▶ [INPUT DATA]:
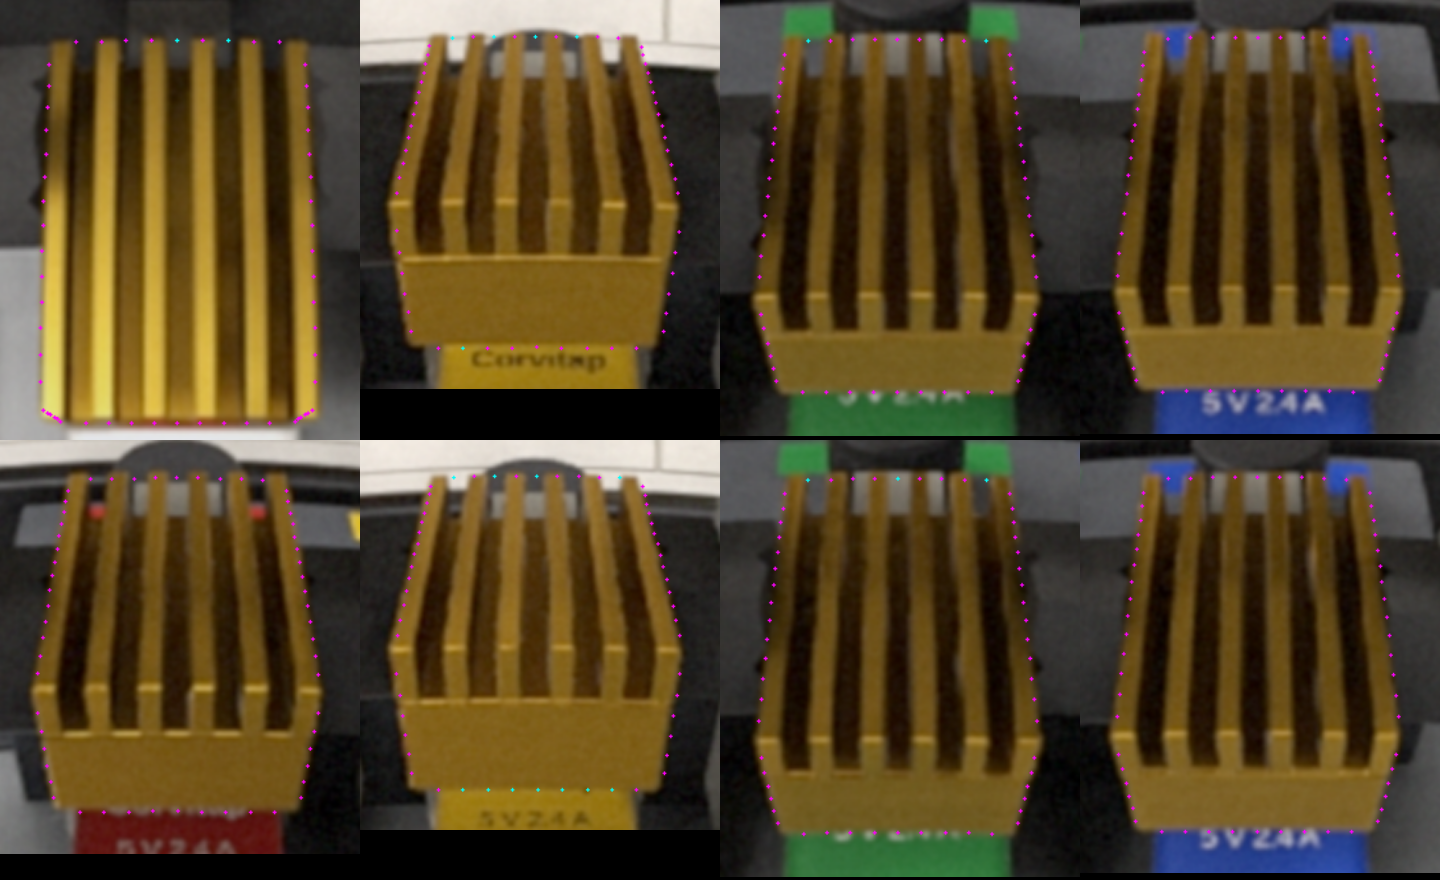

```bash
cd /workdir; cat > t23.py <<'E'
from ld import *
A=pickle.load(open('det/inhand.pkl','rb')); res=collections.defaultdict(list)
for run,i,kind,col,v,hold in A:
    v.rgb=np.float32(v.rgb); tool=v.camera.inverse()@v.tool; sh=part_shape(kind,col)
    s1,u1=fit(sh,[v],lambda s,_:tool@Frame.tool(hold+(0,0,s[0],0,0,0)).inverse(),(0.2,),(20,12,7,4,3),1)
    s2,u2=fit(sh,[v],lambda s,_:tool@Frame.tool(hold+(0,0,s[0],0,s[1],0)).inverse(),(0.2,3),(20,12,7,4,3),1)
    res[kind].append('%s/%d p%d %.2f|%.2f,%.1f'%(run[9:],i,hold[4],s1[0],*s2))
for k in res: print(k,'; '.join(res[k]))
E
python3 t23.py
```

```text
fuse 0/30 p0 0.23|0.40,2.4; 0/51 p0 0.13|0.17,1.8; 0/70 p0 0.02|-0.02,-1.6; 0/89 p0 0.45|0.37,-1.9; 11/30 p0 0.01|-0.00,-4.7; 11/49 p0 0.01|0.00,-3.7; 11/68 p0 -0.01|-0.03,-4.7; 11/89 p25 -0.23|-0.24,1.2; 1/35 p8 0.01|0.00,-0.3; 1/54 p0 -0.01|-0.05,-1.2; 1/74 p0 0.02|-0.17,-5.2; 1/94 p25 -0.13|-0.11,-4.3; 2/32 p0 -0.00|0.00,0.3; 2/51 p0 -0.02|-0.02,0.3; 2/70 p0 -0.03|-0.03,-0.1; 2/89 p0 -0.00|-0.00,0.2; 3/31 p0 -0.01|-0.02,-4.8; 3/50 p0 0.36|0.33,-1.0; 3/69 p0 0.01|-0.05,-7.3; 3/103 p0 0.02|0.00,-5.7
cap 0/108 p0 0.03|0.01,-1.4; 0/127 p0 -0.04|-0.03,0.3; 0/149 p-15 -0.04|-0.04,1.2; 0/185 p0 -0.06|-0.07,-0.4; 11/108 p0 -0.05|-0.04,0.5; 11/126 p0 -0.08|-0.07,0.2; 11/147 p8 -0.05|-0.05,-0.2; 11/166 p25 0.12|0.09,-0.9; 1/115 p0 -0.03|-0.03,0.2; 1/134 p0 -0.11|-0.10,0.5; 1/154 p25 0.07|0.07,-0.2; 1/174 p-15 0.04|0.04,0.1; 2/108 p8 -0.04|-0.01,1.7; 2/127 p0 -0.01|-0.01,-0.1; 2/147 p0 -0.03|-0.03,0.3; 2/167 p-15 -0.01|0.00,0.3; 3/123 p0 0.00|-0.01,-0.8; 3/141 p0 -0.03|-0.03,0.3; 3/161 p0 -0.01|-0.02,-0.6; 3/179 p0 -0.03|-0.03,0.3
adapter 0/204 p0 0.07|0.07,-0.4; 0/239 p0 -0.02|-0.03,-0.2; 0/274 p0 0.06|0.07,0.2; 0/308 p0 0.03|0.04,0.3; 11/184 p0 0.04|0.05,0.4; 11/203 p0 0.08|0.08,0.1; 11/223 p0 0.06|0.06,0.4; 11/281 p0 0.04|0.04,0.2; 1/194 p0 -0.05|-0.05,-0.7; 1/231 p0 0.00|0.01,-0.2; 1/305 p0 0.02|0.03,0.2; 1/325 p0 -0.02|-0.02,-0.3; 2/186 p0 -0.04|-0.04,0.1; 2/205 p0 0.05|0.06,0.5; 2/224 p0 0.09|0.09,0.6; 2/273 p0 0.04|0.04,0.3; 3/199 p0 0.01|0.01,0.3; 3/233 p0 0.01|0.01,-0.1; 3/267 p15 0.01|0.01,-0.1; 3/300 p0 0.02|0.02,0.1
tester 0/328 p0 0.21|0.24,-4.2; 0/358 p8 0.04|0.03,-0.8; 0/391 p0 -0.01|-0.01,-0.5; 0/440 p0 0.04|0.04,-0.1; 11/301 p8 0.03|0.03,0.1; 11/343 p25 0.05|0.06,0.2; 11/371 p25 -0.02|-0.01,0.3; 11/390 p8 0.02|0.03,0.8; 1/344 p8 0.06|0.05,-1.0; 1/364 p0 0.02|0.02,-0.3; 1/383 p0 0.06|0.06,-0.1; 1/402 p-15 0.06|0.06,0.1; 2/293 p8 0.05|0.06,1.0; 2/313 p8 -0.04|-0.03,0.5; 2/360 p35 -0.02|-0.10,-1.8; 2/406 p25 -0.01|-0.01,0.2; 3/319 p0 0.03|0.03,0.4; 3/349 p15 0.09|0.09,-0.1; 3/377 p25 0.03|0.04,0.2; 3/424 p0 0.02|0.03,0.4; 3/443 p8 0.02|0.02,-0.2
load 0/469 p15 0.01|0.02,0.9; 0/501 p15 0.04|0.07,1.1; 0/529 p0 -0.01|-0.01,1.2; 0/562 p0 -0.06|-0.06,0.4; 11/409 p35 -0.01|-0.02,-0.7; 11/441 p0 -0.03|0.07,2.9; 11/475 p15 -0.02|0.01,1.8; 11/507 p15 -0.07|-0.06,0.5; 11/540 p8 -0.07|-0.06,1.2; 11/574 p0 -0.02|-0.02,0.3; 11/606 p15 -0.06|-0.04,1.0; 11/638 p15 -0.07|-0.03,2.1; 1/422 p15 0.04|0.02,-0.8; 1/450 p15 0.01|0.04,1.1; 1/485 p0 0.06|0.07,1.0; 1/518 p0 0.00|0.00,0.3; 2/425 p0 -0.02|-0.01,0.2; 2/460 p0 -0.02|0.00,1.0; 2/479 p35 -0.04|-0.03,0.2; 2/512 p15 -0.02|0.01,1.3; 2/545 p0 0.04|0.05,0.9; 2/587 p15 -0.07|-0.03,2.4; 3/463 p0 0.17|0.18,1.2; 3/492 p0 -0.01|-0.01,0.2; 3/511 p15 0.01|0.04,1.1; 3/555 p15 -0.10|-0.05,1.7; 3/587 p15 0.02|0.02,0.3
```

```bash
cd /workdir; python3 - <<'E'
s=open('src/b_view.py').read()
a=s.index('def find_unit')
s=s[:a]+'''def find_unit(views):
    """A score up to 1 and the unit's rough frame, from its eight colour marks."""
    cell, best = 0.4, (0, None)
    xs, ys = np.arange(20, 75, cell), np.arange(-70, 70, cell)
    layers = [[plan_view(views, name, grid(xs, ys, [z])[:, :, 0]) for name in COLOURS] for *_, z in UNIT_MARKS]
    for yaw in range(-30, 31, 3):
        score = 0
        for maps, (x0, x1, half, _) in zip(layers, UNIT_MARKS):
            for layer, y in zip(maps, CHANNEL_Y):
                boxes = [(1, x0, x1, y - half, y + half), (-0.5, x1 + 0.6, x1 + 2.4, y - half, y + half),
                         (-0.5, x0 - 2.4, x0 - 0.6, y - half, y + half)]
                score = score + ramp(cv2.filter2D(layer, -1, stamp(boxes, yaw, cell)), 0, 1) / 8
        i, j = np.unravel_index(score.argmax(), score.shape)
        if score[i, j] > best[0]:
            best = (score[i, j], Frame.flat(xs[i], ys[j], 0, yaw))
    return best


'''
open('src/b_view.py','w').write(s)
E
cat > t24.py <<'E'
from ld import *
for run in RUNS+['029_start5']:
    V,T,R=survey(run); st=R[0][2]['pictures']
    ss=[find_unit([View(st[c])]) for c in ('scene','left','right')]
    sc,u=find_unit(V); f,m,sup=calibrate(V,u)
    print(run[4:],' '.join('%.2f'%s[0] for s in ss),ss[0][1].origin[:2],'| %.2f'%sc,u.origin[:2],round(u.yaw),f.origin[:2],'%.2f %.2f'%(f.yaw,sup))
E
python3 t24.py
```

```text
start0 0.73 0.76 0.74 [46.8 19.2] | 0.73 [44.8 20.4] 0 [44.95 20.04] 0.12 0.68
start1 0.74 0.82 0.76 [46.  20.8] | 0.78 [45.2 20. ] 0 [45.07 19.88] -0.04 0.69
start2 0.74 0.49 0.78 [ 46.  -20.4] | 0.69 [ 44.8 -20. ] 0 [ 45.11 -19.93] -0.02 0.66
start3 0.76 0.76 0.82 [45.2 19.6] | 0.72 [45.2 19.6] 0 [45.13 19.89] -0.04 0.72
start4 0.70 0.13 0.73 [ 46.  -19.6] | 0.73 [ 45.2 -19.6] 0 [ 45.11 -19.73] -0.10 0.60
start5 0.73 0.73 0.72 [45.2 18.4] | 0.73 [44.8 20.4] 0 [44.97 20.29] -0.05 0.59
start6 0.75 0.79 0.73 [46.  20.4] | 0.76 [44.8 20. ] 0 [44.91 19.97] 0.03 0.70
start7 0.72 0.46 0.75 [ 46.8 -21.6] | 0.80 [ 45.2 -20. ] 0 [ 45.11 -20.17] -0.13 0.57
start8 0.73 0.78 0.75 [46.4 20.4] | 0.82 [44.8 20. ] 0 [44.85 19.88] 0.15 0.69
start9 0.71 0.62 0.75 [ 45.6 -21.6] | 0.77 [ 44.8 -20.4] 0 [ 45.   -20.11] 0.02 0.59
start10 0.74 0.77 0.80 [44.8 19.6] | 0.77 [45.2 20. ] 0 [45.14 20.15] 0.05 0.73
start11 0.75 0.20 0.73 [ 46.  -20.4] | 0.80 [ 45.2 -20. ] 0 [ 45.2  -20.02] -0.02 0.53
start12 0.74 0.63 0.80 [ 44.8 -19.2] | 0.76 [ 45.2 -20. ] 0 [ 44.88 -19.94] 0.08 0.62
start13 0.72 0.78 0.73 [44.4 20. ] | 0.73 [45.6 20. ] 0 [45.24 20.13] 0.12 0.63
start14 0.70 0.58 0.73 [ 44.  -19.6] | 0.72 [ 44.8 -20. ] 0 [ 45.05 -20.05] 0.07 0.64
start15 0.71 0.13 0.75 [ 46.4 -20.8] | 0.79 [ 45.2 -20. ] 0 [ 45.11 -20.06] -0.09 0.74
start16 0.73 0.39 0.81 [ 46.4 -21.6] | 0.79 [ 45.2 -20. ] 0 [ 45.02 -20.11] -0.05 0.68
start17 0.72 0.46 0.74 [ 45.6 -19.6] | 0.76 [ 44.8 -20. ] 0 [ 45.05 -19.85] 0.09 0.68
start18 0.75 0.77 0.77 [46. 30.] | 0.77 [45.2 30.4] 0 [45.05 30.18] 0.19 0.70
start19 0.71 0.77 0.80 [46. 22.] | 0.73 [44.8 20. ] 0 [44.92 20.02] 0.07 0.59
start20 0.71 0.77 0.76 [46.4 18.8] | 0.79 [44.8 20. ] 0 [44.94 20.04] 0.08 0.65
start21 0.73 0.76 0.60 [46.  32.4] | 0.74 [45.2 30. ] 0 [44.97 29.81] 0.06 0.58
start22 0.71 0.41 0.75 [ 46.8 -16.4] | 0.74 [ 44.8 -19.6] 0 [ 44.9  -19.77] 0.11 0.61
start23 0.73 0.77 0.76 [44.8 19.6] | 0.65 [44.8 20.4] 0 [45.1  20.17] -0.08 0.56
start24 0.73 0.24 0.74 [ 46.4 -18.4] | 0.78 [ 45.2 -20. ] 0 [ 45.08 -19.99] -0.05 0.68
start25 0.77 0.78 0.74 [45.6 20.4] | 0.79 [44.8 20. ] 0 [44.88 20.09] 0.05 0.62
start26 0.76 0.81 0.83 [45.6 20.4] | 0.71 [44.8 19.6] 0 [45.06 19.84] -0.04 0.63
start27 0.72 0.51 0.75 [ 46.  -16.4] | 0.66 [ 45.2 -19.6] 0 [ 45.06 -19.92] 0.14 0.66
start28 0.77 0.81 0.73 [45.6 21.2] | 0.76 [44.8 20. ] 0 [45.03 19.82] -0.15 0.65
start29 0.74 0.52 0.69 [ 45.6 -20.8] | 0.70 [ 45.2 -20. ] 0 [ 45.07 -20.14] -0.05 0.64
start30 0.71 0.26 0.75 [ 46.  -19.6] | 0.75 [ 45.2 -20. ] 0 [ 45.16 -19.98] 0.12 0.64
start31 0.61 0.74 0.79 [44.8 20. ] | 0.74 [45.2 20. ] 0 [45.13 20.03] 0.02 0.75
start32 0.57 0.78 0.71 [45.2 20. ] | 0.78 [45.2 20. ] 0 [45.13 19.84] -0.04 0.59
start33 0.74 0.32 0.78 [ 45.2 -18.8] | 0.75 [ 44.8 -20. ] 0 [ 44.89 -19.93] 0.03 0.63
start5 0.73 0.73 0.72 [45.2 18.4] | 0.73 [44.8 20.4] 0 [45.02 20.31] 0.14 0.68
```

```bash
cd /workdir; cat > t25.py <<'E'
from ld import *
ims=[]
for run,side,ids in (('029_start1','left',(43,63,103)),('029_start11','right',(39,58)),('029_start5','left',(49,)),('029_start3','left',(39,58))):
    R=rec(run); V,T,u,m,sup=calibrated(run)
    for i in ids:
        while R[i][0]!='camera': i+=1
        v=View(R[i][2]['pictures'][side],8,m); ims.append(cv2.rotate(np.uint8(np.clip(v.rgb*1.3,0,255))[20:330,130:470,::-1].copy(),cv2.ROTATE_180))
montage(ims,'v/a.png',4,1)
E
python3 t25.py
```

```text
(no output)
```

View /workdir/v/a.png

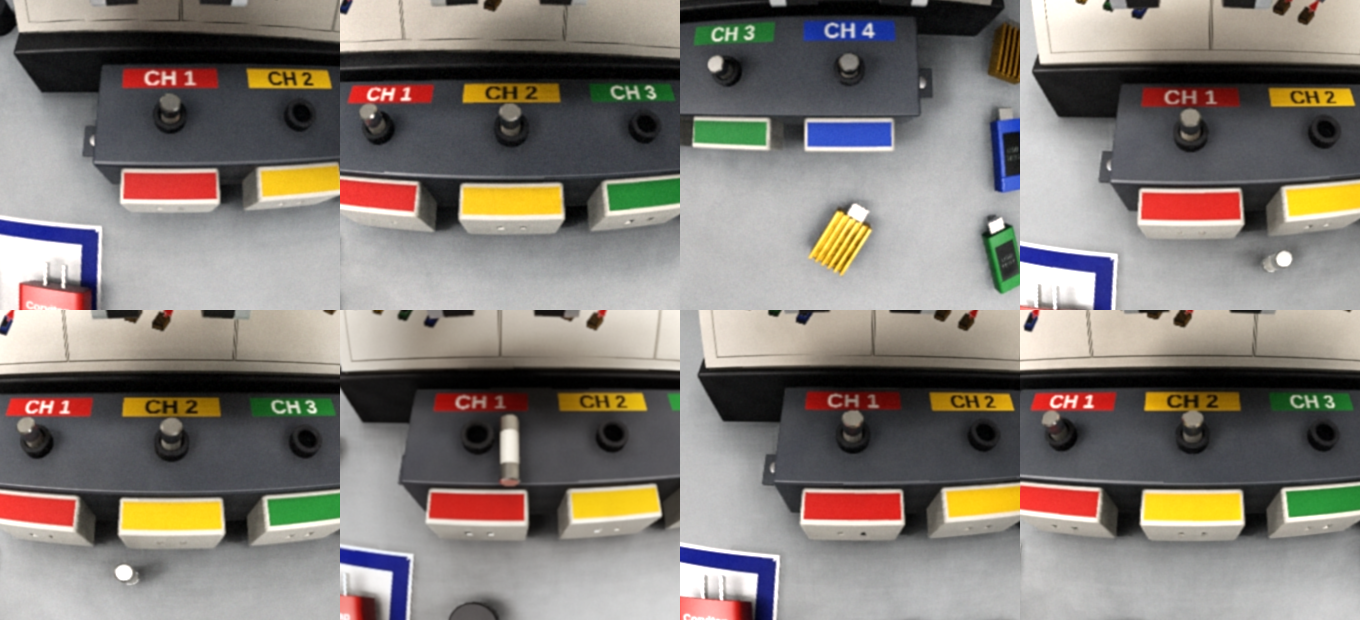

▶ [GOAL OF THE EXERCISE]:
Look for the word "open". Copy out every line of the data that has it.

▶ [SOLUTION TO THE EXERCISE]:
A=pickle.load(open('det/inhand.pkl','rb')); res=collections.defaultdict(list)
s=open('src/b_view.py').read()
open('src/b_view.py','w').write(s)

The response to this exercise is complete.